В начале использования метода после каждого цикла нагревания — охлаждения приходилось добавлять в реакционную смесь ДНК-полимеразу, так как она быстро инактивировалась при высокой температуре, необходимой для разделения цепей спирали ДНК. Процедура была очень неэффективной, требовала много времени и фермента. В 1986 г. она была существенно улучшена. Было предложено использовать ДНК-полимеразы из термофильных бактерий [3]. Эти ферменты оказались термостабильными и были способны выдерживать множество циклов реакции. Их использование позволило упростить и автоматизировать проведение ПЦР. Одна из первых термостабильных ДНК-полимераз была выделена из бактерий Thermus aquaticus и названа Taq-полимеразой. Недостаток этой полимеразы заключается в том, что вероятность внесения ошибочного нуклеотида у неё достаточно высока, так как у этого фермента отсутствуют механизмы исправления ошибок (3'^5' экзонуклеазная активность). Полимеразы Pfu и Pwo, выделенные из архей, обладают таким механизмом, их использование значительно уменьшает число мутаций в ДНК, но скорость их работы (процессивность) ниже, чем у Taq. Сейчас применяют смеси Taq и Pfu, чтобы добиться одновременно высокой скорости полимеризации и высокой точности копирования.

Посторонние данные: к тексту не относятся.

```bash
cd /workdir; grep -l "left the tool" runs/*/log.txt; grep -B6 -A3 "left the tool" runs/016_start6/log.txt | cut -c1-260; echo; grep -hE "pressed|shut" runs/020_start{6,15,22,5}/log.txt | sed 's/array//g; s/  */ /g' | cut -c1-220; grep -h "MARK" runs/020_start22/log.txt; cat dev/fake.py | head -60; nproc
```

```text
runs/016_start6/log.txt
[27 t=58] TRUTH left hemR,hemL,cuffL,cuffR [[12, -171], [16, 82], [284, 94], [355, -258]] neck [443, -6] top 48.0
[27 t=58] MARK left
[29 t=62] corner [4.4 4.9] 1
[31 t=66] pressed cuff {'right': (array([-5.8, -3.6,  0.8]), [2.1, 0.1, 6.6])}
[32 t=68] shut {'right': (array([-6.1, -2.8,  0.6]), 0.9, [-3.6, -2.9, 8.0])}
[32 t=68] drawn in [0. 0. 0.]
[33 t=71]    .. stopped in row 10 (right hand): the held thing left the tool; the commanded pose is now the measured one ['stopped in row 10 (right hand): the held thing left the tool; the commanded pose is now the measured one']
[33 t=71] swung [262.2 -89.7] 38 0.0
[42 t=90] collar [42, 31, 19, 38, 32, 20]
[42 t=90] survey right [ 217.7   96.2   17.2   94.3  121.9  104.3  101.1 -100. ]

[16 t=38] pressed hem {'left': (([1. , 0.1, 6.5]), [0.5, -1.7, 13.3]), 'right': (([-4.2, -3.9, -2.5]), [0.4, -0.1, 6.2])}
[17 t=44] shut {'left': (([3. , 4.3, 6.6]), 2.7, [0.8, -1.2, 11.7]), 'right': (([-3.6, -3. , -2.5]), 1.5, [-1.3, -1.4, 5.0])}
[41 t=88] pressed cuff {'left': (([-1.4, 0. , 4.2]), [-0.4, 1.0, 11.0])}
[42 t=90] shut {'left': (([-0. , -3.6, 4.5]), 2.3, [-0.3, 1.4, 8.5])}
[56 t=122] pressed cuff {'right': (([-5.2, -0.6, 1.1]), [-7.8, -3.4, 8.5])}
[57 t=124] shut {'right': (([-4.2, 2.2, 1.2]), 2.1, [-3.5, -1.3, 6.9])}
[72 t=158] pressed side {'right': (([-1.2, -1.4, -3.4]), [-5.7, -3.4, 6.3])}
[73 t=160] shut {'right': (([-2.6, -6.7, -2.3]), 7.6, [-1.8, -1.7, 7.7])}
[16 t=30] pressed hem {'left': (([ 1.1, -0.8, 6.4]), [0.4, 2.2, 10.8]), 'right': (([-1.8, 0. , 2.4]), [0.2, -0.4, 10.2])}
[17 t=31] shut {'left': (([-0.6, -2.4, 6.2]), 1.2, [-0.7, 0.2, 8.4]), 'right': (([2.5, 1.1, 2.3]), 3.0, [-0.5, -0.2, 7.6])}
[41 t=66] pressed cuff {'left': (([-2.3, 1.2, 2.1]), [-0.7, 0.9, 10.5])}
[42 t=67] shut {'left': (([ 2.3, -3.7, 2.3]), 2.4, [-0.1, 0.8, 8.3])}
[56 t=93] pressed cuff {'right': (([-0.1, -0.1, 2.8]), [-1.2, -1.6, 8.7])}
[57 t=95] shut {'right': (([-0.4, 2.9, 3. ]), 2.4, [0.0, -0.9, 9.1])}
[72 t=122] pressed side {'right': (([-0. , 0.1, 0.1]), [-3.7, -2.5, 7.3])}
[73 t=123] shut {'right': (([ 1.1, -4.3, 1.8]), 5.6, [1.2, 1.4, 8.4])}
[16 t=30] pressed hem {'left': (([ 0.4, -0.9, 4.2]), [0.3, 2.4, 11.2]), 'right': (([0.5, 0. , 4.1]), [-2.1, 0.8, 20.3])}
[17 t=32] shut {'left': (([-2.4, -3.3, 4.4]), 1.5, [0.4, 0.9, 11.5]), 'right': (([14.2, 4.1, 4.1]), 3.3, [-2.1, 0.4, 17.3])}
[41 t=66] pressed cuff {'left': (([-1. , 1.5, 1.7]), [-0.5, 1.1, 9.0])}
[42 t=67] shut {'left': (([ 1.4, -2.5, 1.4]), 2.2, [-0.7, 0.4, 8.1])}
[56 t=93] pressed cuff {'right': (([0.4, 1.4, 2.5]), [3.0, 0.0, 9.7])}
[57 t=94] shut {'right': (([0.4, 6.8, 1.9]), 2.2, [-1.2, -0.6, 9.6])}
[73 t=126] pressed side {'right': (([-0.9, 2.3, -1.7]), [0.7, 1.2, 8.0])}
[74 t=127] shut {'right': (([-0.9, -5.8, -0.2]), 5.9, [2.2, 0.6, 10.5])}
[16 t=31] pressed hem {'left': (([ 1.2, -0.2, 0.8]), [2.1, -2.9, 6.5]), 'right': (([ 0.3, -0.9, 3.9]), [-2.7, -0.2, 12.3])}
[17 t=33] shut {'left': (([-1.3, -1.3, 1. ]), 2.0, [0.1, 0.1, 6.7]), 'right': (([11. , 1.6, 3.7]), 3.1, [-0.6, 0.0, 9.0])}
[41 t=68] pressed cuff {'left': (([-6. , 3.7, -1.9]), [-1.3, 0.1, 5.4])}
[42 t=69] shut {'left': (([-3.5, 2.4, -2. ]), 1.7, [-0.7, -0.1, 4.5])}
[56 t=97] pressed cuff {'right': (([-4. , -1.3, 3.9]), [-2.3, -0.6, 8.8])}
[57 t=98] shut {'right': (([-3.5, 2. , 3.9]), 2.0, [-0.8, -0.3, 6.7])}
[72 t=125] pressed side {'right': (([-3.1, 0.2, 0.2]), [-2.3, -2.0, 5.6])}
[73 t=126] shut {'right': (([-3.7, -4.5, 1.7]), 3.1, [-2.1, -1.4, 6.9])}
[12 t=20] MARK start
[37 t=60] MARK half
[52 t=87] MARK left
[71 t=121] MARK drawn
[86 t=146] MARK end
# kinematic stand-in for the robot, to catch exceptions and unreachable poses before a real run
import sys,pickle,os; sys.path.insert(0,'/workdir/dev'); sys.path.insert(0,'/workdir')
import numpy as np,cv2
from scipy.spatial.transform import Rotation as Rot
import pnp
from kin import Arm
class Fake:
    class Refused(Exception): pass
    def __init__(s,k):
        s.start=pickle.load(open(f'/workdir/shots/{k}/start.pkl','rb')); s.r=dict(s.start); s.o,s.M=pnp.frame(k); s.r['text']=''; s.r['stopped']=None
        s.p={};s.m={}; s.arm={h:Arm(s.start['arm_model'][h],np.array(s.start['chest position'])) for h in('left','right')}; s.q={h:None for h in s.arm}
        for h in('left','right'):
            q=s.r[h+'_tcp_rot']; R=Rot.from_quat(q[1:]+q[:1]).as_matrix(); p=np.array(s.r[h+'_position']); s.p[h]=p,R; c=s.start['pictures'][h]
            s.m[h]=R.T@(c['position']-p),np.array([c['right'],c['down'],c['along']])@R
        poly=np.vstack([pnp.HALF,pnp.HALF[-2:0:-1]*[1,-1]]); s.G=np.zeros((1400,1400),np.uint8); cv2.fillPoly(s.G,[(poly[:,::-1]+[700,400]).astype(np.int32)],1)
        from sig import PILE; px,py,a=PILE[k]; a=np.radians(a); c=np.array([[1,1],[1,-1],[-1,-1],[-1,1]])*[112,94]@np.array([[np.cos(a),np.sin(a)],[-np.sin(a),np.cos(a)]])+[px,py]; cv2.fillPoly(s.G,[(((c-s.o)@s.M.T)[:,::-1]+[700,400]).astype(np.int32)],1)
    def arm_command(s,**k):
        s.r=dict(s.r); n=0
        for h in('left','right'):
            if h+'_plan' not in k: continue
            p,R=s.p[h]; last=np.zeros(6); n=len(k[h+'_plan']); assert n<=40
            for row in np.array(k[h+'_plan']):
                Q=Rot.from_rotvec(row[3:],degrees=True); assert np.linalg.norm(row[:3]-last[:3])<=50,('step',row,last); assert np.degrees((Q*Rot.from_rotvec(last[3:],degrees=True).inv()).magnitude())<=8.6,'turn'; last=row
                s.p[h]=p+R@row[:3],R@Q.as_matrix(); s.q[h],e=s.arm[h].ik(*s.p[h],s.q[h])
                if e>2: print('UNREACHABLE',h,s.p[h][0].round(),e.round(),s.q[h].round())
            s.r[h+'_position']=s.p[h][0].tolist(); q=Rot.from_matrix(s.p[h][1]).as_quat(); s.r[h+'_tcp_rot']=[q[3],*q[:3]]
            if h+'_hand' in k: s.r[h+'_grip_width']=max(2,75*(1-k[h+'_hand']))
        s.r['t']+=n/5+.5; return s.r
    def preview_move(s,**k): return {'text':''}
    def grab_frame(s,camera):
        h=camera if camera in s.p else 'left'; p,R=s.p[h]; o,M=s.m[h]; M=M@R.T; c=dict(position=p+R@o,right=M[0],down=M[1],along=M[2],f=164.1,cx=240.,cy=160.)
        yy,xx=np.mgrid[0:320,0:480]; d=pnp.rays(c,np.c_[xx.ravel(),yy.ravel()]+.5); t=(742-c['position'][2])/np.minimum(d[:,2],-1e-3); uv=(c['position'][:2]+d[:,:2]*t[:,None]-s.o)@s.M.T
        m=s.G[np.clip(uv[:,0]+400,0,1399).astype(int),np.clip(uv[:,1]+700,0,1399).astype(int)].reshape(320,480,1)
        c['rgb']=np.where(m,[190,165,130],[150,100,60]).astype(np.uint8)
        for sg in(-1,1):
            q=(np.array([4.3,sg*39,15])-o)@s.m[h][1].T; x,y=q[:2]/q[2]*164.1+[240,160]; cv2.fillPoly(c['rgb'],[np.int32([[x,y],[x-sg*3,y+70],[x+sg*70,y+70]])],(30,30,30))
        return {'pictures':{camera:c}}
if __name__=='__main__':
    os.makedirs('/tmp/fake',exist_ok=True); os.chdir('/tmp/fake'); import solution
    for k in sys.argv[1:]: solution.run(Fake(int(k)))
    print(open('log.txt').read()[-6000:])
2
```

В момент изобретения метода Маллис работал в компании Цетус (Cetus), которая и запатентовала метод ПЦР. В 1992 году Цетус продала права на метод и патент на использование Taq-полимеразы компании Хофман-Ла Рош (Hoffmann-La Roche) за 300 млн. долларов. Однако оказалось, что Taq-полимераза была охарактеризована русским биохимиком Алексеем Калединым в 1980 году [4], в связи с чем компания Промега (Promega) пыталась в судебном порядке заставить Рош отказаться от исключительных прав на этот фермент [5]. Американский патент на метод ПЦР истёк в марте 2005 г.